Между тем маленький офицерик тайронцев дрожал и плакал. Ему не хотелось предавать сержанта суду, хотя он так смело толковал об этом.
— Ничего, позже вы почувствуете себя лучше, — спокойно сказал ему Крюк, — вы сами порадуетесь, что вам не дали ради забавы погубить себя.
— Я опозорен, — сказал офицерик.
— Если вам угодно, арестуйте меня, сэр, но, клянусь моей душой, я скорее вторично сделаю то же самое, чем взгляну на вашу матушку, когда вы будете убиты, — проговорил сержант, который недавно сидел на этом молодом человеке. Теперь он стоял перед ним навытяжку и держал под козырёк. Но юноша только плакал, да так горько, точно его сердце разбивалось на части.

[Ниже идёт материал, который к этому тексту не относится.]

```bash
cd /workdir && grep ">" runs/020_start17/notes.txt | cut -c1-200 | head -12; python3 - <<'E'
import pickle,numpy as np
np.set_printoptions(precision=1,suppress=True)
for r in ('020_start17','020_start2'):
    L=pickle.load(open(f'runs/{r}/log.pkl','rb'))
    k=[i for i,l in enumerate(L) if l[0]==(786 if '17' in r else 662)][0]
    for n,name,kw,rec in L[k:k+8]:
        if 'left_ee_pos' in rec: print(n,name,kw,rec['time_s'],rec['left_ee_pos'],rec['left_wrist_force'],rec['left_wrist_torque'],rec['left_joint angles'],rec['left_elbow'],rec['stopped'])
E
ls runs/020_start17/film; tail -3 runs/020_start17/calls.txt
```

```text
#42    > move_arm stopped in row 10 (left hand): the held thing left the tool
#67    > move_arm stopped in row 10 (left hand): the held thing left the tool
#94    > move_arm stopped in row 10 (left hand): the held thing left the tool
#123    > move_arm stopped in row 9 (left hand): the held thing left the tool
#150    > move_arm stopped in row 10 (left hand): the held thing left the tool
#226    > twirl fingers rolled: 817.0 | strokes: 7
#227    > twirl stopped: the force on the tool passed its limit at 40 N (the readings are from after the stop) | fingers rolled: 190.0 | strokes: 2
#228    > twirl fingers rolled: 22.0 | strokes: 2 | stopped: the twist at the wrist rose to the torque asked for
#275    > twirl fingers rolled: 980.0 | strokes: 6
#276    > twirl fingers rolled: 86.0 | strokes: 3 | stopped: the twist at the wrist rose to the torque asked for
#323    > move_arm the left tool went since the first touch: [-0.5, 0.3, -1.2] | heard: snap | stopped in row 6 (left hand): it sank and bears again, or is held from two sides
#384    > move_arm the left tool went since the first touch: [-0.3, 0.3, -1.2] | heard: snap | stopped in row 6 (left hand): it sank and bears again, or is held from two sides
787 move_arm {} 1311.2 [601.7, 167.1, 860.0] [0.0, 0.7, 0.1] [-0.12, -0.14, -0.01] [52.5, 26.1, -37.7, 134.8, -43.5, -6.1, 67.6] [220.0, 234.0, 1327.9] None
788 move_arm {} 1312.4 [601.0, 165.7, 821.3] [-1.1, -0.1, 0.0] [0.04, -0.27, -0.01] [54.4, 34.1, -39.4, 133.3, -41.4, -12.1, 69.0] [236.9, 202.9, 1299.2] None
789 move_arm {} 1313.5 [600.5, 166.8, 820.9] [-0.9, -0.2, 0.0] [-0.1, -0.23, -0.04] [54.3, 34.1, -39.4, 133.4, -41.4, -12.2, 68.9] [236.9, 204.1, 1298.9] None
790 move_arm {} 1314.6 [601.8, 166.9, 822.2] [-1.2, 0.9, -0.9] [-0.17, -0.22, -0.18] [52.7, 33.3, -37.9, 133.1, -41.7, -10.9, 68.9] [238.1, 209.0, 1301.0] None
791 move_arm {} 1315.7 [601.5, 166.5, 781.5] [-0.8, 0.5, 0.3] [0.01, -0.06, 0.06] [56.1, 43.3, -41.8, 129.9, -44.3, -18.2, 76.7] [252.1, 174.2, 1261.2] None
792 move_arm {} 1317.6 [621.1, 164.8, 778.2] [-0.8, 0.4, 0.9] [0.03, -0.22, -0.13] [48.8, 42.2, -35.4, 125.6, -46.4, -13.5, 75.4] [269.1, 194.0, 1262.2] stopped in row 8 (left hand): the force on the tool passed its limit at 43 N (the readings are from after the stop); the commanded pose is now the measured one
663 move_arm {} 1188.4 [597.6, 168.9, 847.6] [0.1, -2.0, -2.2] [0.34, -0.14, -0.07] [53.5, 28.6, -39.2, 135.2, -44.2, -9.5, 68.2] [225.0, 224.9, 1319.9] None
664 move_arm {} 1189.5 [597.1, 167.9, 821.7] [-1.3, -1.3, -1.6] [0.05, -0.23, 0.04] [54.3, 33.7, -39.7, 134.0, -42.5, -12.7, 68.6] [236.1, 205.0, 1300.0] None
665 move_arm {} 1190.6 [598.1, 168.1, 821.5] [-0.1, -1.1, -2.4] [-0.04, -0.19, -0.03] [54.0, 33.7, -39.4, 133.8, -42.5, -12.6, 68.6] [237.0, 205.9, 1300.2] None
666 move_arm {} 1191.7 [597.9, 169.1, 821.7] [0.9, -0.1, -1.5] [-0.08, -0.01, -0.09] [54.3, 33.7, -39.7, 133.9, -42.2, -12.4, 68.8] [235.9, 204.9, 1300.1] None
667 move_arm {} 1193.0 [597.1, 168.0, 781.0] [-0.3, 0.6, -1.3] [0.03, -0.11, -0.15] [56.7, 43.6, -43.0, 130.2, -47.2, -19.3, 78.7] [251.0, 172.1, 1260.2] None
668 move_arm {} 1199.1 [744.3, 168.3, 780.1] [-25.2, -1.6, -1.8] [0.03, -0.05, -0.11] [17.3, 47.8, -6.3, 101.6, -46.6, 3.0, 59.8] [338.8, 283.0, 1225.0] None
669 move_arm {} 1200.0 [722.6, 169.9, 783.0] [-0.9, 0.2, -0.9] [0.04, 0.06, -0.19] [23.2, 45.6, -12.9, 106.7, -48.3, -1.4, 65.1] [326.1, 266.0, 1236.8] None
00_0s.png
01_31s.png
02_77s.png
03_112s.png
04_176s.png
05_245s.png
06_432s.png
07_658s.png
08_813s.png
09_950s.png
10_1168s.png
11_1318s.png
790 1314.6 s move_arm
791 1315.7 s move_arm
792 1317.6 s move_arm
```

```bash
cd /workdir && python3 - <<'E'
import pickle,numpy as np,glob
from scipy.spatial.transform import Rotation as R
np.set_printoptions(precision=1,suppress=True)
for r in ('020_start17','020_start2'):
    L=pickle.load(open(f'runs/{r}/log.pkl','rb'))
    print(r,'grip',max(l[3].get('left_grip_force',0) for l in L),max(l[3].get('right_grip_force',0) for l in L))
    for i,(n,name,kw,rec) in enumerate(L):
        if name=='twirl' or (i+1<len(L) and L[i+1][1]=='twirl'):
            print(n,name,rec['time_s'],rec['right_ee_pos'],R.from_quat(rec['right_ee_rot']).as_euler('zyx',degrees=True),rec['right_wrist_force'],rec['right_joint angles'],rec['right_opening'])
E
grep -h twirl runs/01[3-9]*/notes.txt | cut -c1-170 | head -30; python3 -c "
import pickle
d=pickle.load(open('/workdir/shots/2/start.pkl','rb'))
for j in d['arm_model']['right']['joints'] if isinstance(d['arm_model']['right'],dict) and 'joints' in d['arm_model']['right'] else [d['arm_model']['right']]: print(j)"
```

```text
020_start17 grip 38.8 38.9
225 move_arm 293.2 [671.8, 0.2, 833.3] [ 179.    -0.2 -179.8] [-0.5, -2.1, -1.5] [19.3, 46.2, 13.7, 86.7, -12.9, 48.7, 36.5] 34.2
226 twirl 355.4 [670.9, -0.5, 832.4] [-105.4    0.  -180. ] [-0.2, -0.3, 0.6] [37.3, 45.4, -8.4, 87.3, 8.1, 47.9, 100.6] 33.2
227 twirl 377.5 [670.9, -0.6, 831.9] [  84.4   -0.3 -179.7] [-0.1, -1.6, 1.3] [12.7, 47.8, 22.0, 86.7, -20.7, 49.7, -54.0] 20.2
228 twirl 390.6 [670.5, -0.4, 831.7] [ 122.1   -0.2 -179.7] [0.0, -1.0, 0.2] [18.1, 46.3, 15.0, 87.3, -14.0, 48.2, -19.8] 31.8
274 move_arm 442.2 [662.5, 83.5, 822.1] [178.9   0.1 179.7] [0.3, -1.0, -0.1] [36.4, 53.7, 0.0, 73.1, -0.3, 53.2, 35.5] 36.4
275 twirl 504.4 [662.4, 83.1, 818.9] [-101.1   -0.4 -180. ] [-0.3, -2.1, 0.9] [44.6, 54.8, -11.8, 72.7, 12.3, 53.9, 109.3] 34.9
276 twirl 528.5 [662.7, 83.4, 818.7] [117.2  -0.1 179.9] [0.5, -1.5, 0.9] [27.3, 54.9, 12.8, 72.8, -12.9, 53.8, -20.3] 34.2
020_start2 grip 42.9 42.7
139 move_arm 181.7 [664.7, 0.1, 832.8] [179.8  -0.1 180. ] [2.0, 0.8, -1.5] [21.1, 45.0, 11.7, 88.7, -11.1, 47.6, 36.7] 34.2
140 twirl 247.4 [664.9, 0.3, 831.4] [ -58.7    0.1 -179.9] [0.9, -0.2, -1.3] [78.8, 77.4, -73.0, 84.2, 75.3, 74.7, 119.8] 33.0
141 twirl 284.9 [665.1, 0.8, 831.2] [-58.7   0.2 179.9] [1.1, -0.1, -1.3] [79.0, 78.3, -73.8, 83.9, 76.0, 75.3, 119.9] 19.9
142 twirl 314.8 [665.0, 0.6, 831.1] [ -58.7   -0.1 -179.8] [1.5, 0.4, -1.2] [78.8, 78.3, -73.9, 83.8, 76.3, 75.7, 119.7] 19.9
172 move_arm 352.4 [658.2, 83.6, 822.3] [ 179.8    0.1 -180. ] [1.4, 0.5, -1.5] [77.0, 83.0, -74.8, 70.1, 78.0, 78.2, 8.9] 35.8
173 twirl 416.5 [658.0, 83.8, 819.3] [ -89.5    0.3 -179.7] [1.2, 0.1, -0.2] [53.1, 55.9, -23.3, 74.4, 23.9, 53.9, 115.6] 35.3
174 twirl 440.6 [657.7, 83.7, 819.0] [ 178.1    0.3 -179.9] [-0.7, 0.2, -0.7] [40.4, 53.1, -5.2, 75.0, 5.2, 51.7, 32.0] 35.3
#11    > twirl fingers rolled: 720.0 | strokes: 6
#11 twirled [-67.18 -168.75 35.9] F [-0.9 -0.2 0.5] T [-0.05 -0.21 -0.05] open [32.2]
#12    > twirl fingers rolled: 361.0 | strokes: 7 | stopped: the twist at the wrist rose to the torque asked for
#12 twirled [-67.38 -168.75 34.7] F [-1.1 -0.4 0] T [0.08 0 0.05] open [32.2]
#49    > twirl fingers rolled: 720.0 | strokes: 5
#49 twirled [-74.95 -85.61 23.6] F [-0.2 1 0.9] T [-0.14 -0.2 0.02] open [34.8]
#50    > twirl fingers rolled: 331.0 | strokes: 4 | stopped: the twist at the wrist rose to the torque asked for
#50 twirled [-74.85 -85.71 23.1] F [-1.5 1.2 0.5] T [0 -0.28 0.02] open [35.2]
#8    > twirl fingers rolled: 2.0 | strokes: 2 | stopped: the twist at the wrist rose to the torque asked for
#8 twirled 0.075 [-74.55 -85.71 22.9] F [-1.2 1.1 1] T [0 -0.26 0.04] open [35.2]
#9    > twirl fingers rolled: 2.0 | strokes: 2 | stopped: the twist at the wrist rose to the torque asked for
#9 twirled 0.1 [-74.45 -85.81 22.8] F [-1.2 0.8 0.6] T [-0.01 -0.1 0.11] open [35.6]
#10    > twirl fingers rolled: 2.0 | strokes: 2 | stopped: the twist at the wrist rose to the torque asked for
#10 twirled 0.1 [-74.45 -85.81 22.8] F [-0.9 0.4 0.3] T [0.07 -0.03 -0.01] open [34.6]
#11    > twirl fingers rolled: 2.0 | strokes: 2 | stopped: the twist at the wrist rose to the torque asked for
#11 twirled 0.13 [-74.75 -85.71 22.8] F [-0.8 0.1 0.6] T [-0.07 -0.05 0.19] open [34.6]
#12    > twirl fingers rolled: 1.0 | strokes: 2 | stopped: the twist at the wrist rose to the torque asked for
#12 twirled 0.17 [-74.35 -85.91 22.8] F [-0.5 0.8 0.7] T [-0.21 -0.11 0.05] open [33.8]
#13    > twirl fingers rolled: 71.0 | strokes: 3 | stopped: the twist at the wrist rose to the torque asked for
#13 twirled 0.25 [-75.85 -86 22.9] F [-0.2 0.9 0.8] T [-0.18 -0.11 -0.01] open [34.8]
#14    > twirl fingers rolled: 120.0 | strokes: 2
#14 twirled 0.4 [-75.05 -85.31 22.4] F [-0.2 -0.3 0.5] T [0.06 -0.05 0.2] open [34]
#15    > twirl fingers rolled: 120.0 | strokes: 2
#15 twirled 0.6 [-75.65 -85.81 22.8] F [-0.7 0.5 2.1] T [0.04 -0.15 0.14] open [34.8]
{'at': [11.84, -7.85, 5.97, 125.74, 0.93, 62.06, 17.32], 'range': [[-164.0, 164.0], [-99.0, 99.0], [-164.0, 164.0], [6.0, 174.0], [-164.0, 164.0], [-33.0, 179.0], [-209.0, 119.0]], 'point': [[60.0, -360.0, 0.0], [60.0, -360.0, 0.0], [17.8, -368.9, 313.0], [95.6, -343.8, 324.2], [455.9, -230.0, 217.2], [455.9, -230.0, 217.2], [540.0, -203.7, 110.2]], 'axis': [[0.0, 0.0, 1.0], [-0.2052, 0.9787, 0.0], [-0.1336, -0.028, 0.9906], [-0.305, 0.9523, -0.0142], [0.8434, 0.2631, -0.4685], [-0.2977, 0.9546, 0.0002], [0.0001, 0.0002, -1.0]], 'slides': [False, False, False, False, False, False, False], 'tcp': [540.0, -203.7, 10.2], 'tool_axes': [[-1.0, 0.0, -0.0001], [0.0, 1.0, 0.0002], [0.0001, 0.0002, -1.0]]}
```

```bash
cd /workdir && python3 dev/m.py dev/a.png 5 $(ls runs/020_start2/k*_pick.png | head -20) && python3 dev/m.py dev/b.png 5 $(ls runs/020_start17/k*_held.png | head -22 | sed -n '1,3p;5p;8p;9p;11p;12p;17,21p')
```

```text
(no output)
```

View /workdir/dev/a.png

В это время подошёл ещё один рядовой тайронец, весь в тумане битвы.
— В чем, Мельваней?
— В тумане битвы. Вы знаете, сэр, что сражение, как любовь, на каждого человека действует по-разному. Вот я, например, во время боя всегда чувствую сильную тошноту. Орзирис с начала до конца ругается, а Леройд начинает петь только в те минуты, когда рубит головы врагов; наш Джек — отчаянный боец. Одни новобранцы плачут, другие сами не знают, что делают; некоторые только и думают, как бы перерезать кому-нибудь горло или сделать что-нибудь такое же злое; некоторые солдаты совершенно пьянеют. Был пьян и этот тайронец. Полузакрыв глаза, он шатался и ещё за двадцать ярдов мы могли слышать, как он переводил дыхание. Увидев молодого офицерика, рядовой подошёл к нему и громко, пьяным голосом заговорил сам с собой.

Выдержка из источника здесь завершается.